Huntsville’s U.S. Army Engineering and Support Center Medical Outfitting and Transition (MO&T) program continues to oversee efforts to determine equipment needs, make purchases, currently estimated at $72 million, and plan and execute transition of staff, equipment and patients for the William Beaumont Army Medical Center replacement hospital at Fort Bliss | Photo By Mark Thompson
Huntsville’s U.S. Army Engineering and Support Center Medical Outfitting and Transition (MO&T) program continues to oversee efforts to determine equipment needs, make purchases, currently estimated at $72 million, and plan and execute transition of staff, equipment and patients for the William Beaumont Army Medical Center replacement hospital at Fort Bliss.
MO&T is working in concert with the U.S. Army Corps of Engineers’ Fort Worth District as it coordinates the project’s construction components.
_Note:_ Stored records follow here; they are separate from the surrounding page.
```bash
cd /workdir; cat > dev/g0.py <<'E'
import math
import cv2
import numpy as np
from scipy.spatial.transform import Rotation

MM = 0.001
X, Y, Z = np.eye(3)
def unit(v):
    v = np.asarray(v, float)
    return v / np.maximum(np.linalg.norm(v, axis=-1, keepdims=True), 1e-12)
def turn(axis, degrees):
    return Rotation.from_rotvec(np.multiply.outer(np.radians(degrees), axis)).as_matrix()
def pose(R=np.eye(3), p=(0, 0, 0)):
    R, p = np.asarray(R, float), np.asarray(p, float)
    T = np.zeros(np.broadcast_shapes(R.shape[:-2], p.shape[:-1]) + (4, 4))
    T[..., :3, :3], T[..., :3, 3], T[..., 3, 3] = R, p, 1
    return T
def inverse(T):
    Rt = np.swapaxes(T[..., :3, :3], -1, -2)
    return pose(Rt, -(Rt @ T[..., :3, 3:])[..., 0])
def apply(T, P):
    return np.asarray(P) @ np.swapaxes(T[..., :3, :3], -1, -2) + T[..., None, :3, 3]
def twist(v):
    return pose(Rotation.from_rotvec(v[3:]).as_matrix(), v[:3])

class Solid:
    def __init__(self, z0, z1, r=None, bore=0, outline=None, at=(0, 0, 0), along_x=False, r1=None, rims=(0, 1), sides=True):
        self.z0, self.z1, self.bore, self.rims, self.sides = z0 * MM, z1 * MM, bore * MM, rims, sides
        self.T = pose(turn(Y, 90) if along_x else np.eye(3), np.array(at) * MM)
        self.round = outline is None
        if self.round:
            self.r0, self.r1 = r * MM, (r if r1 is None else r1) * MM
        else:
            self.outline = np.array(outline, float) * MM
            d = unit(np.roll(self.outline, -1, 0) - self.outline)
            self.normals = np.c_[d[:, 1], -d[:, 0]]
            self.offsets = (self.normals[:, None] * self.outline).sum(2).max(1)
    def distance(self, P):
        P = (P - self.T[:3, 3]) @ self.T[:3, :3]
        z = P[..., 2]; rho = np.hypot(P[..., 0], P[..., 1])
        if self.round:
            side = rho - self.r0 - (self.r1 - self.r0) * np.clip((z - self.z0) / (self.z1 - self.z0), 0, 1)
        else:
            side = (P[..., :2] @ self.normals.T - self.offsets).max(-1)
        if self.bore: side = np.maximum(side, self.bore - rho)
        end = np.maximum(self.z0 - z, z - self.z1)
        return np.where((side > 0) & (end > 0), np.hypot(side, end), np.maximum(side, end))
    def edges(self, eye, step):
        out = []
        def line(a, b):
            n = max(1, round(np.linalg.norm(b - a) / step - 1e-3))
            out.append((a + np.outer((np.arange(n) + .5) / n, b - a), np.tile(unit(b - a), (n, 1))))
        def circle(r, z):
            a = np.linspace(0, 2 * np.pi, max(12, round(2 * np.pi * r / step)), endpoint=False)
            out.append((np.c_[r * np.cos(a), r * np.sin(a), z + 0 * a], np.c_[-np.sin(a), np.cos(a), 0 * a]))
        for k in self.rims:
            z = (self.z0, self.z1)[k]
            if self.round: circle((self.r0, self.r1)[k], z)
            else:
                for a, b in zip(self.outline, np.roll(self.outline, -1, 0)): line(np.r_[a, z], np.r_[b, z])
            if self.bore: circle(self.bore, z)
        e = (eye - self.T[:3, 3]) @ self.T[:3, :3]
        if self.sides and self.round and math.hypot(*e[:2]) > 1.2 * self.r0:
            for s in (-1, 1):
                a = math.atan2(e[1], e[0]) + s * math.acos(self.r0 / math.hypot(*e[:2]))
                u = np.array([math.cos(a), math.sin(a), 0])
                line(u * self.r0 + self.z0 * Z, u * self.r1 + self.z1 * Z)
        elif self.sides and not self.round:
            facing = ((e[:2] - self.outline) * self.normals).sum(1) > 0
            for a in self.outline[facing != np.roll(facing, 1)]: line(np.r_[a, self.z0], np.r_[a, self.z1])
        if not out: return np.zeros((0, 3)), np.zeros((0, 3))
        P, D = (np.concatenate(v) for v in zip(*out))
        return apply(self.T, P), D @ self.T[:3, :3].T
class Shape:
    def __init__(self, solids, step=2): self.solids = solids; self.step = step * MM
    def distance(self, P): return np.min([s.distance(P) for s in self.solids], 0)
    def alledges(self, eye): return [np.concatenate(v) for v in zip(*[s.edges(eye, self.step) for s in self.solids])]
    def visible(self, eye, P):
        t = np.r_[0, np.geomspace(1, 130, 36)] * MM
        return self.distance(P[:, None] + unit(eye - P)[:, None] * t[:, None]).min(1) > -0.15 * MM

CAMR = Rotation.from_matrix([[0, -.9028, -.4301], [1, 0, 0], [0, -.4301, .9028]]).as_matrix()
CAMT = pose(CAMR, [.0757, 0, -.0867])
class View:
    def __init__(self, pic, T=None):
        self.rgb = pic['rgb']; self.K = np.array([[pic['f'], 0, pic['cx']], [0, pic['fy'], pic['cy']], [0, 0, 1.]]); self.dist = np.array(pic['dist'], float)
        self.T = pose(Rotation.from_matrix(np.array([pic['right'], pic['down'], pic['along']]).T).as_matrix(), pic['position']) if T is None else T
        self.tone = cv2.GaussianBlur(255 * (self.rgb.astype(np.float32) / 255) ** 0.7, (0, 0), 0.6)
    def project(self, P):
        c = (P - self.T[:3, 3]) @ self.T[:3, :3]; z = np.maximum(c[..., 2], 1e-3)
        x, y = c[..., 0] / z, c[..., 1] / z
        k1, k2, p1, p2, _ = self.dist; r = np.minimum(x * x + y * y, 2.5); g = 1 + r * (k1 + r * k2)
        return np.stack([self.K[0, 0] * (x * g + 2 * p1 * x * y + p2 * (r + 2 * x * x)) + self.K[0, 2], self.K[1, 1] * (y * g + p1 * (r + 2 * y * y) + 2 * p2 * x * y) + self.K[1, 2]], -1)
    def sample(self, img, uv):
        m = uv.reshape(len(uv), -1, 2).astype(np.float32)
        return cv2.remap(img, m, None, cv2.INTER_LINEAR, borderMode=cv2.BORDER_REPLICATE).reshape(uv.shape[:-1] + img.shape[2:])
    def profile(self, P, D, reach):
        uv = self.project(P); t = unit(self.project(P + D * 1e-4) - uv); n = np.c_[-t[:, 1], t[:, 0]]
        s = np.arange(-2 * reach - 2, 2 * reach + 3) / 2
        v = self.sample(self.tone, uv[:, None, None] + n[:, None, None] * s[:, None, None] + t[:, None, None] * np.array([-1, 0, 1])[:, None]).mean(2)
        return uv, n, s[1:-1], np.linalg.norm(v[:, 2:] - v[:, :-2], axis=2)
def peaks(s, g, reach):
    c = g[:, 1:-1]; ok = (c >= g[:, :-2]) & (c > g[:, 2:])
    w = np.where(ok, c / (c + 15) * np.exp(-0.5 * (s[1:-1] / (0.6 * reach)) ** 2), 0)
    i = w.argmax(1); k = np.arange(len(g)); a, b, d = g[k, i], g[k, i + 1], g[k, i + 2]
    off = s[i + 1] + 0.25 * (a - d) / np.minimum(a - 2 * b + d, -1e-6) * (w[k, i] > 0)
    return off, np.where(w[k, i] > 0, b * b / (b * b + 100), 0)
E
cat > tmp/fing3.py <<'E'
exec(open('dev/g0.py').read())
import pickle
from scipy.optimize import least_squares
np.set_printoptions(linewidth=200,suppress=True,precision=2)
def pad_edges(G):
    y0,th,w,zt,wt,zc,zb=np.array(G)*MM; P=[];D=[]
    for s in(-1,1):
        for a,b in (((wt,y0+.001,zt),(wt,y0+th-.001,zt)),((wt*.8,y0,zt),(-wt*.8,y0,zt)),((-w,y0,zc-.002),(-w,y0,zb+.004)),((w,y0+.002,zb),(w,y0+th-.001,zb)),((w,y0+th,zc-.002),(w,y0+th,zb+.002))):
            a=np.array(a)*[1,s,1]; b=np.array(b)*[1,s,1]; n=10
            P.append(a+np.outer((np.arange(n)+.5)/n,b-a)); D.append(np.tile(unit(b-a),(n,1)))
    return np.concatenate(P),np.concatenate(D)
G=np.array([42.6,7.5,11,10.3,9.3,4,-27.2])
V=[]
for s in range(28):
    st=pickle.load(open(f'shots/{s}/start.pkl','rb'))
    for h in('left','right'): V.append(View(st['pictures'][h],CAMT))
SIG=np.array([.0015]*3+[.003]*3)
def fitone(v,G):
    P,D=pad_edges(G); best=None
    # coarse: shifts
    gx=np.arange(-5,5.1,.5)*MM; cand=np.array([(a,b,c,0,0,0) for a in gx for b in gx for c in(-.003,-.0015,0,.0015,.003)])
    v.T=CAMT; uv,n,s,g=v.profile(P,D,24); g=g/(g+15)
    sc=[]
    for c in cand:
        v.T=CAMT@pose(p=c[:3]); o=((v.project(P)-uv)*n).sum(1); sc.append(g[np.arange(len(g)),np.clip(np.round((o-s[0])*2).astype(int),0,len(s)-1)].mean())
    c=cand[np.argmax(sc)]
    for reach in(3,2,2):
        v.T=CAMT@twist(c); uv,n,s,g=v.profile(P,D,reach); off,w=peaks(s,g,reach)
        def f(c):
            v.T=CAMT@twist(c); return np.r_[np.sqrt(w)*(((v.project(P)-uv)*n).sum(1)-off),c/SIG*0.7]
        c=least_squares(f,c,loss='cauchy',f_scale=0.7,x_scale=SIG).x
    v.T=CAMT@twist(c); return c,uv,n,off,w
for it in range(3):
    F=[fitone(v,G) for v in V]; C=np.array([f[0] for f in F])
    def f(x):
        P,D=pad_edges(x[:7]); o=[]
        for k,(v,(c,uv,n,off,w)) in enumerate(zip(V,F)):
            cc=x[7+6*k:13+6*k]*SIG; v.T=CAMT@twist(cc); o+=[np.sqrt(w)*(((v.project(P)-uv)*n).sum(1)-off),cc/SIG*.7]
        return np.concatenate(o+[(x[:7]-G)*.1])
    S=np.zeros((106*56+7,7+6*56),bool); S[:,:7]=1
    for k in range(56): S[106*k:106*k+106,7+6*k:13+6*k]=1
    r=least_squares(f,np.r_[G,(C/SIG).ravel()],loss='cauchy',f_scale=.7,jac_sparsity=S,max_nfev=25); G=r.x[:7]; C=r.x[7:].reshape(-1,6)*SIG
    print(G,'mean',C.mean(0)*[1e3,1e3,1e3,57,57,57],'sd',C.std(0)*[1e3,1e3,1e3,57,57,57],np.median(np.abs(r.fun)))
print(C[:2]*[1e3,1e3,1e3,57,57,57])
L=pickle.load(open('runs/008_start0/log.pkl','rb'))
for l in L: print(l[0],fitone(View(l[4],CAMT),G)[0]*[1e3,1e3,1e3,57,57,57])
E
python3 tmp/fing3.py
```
According to a Fort Worth District news release, “The replacement hospital will be a new 1.1 million square foot medical center to serve the growing active duty and retiree population in and around the Fort Bliss and El Paso area. The campus will include a main hospital, inpatient and outpatient clinics, administrative building, research building, central utility plant, two access control points and surface parking with over 4,000 spaces.”
MO&T teams provide total turn-key project support for the equipping and transitioning of staff and patients associated with new and renovated military healthcare and medical research laboratory facility construction projects to support the medical mission throughout the world.
Brian Bezilla, MO&T project manager, says his role is to perform daily project management duties and serve as Contracting Officer’s Representative on the MO&T contract.
The MO&T contractor engages with WBAMC staff to determine equipment needs, make purchases (currently estimated at $72M) and plan and execute transition of staff, equipment and patients from existing to new spaces.
“The Health Facilities Planning Agency is my first line customer,” Bezilla said. ” At least 7 HNC programs support them in these efforts.
The individual HNC project delivery teams have partnered to organically function as a broad PDT committed to HFPA. HFPA is pleased
that they can come to HNC and get their needs met under one roof.”
Bezilla notes, when completed, the WBAMC hospital will be the largest stateside medical center in the Army portfolio. The hospital is actually a campus of six buildings, including administration, a clinical investigation, two clinics, hospital and central utility Plant.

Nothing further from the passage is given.